He got in and drove to her cottage. She had been released from hospital but was obviously not home yet.

He stared at the cottage in frustration. Then he felt in the guttering above the door where locals usually hid a door key, but there was nothing there. Perhaps Patricia had not even bothered to lock up. He tried the door handle, and to his relief the door opened.

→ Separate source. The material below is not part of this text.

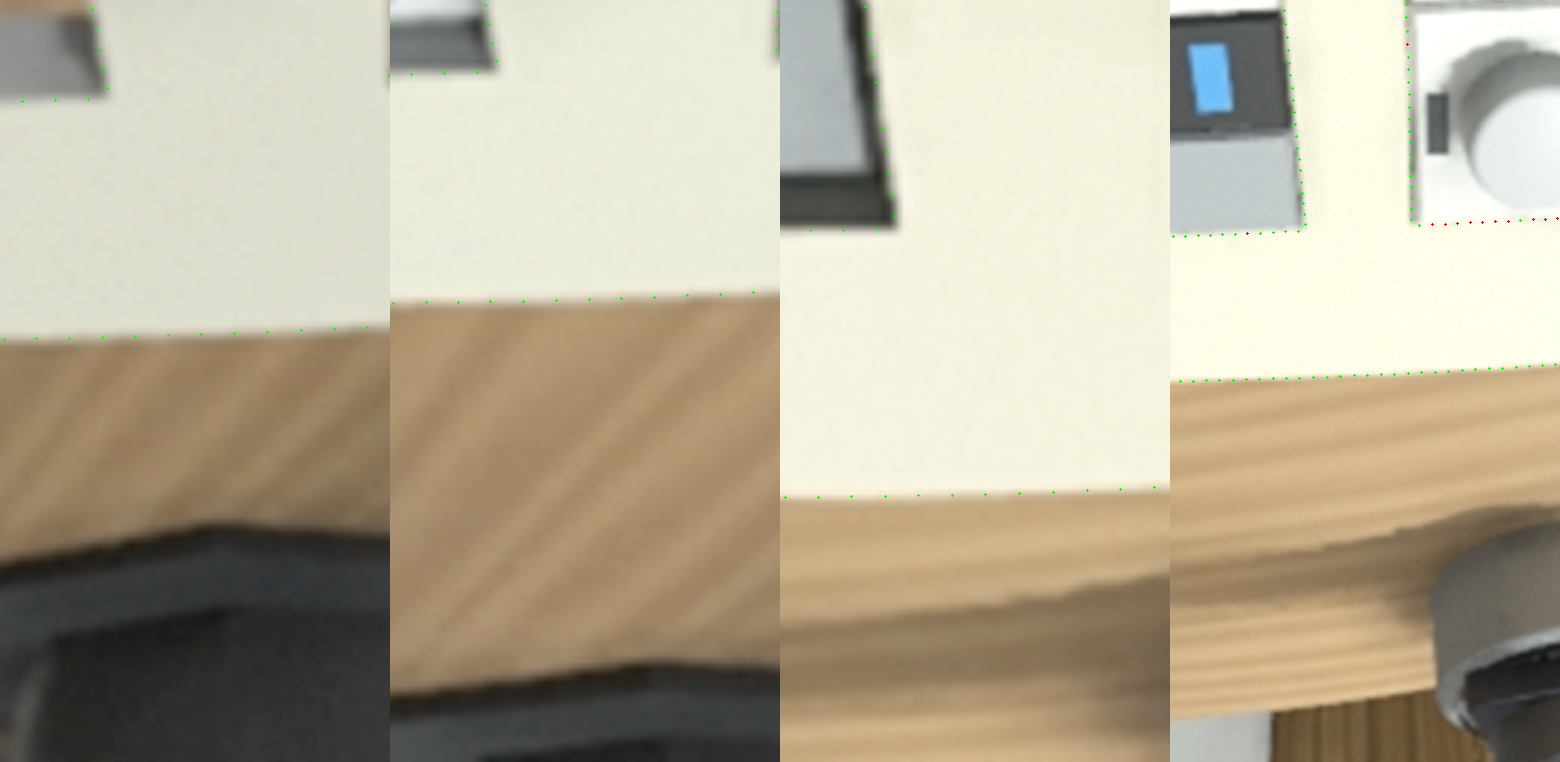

He went in and searched for the bedroom, finding it off the kitchen at the back.

There was a wardrobe over on the far wall. He swung open the door. There were a few tailored suits and dresses and, on a shelf above, an assortment of hats.

He slowly lifted out a blue tweed suit and laid it on the bed and began to go over it inch by inch. And then down at the hem of the skirt, he found where two threads had been tugged out.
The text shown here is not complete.